Other modules (observability, alerting) subscribe to runtime.slow_handler. The pattern produces real-time visibility into the architecture’s performance.

Error-rate alerting. A sentinel watches for event-handler-error and command-error entries, accumulates the rate, and alerts when the rate exceeds a threshold.

Audit completeness verification. A sentinel watches that every profile.saved event produces a corresponding audit.recorded event within a time window. If audit fails to record, the sentinel raises an alarm (this is the compliance use case from Chapter 69).

Diagnostic export. A test-running module can capture the diagnostic stream for the duration of a test, then export the stream as a structured artifact. The artifact becomes the test’s evidence — the trace of what the application did during the test.

Each pattern is a small module. The composition produces a self-aware application that surfaces its own operational state.

Bridge to the Application Walkthroughs

Chapters 59 through 63 walk through five complete applications — a settings panel, a profile editor, a design token editor, an admin table, and a mini prompt workbench. Each application exercises the architecture differently and demonstrates specific patterns.

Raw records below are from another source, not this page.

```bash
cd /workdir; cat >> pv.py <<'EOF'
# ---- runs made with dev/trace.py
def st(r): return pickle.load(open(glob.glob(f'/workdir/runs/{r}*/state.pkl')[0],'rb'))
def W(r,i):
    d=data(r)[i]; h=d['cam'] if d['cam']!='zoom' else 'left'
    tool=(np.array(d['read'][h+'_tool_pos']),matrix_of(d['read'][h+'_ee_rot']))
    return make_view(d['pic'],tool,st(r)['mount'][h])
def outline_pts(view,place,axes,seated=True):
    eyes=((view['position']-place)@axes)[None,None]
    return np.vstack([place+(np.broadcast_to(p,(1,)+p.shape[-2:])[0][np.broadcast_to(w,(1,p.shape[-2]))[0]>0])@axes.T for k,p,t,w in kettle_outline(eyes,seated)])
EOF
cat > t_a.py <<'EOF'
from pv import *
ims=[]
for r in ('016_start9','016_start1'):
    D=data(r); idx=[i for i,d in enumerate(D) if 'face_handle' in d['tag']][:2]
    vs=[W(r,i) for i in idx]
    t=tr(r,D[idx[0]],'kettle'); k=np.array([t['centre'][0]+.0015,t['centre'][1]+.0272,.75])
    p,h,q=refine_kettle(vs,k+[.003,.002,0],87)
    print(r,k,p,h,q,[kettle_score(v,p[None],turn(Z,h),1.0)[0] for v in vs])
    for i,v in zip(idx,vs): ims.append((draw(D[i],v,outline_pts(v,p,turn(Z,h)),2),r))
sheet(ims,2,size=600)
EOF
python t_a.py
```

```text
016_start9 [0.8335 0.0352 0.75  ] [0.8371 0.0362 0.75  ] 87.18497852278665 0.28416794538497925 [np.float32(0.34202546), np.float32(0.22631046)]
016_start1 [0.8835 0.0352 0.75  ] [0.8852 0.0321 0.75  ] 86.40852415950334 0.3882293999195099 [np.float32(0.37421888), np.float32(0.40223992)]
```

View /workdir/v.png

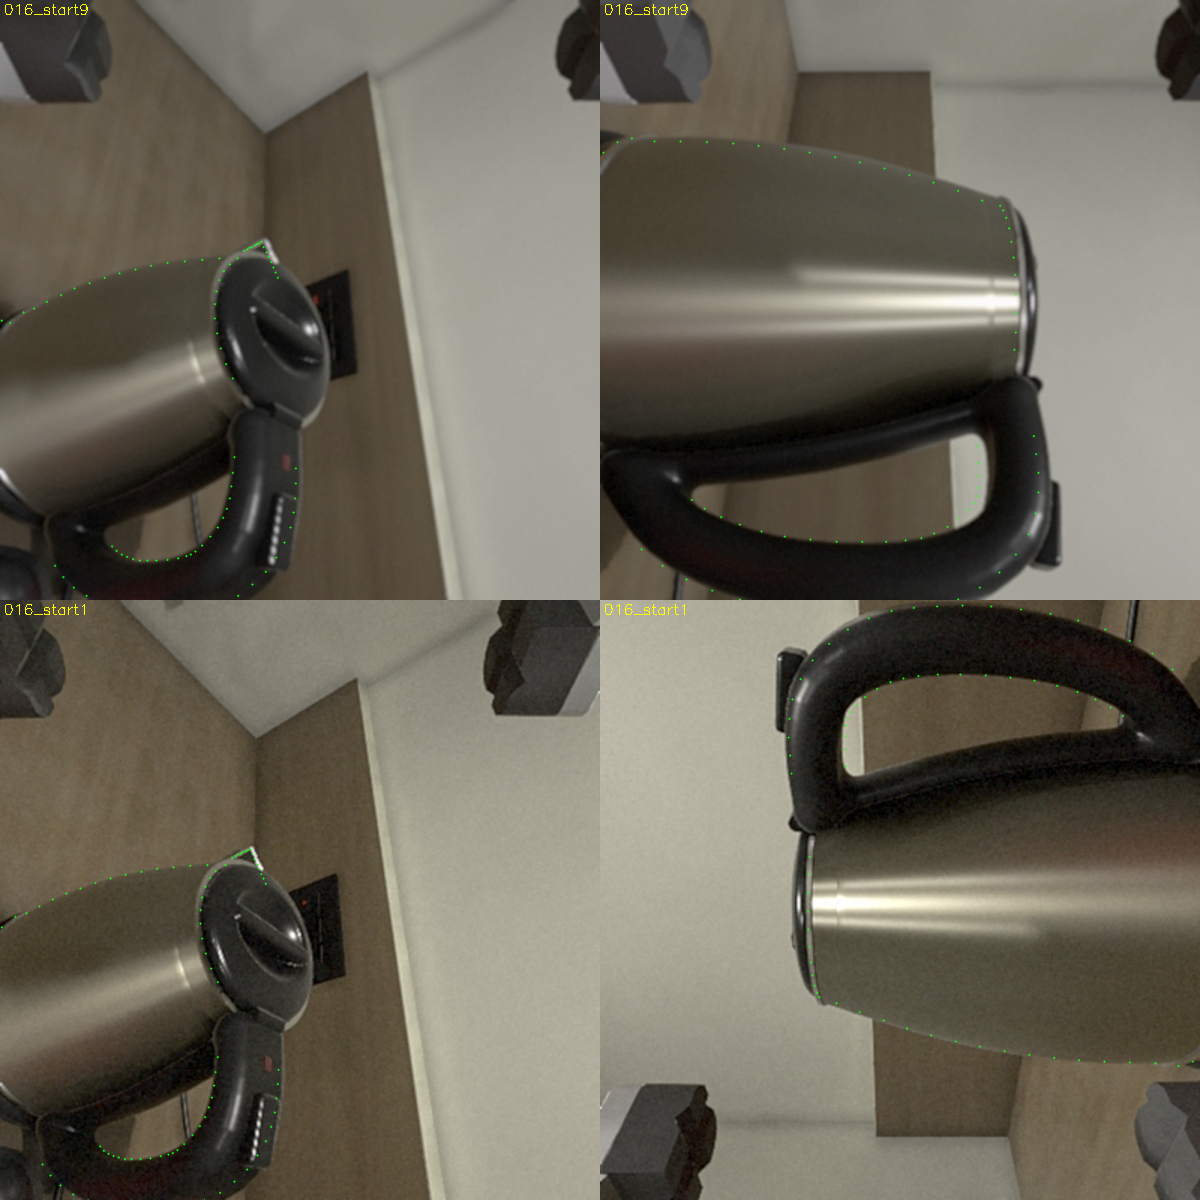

After Chapter 63, Chapter 64 covers integration with React and other frameworks for migration scenarios. Chapter 65 closes Part VI with What Kitsune Is Not.

Exercise: Run the Overlay

Take an application you’ve built. Install @kitsune/devtools and drop <kit-debug-overlay> onto the page. Use the application normally for ten minutes.

Then explore the overlay:

1. Look at the live trace. Recognize the events and commands flowing through.
2. Try the filters. Find all events whose type starts with profile. Find all errors.
3. Try the search. Find every operation related to the user’s session.
4. Open an event’s detail. Examine the context, payload, timing.
5. Switch to the performance view. Find the slowest handlers.
6. Switch to the module view. Trace which modules respond to which events.
7. Switch to the boundary tree view. Inspect the current shell’s boundary structure.

Then introduce a bug:

1. Make one of your modules’ handlers throw an error (or take too long).
2. Trigger the relevant event.
3. Use the overlay to find the failure quickly.

Reflect on:

1. How does the overlay compare to React DevTools or Vue DevTools? (Similar in some ways — inspecting state, viewing the tree — different in that the overlay shows the architecture’s event flow rather than component rendering.)
2. How would the overlay help during incident response? (Reproducing a user’s flow becomes possible because the events that fired are visible; the team can trace through the chain.)
3. If you wanted to ship the overlay to production for power users (engineers debugging issues for customers, for example), what would change? (Likely: gated by a query parameter or flag; redacted to remove sensitive payload data; restricted to specific events.)

The overlay is the architecture’s accountability surface. Most production applications don’t have anything like it. The Kitsune team’s bet is that having the surface — and using it daily — makes the architecture’s modularity productive rather than mysterious.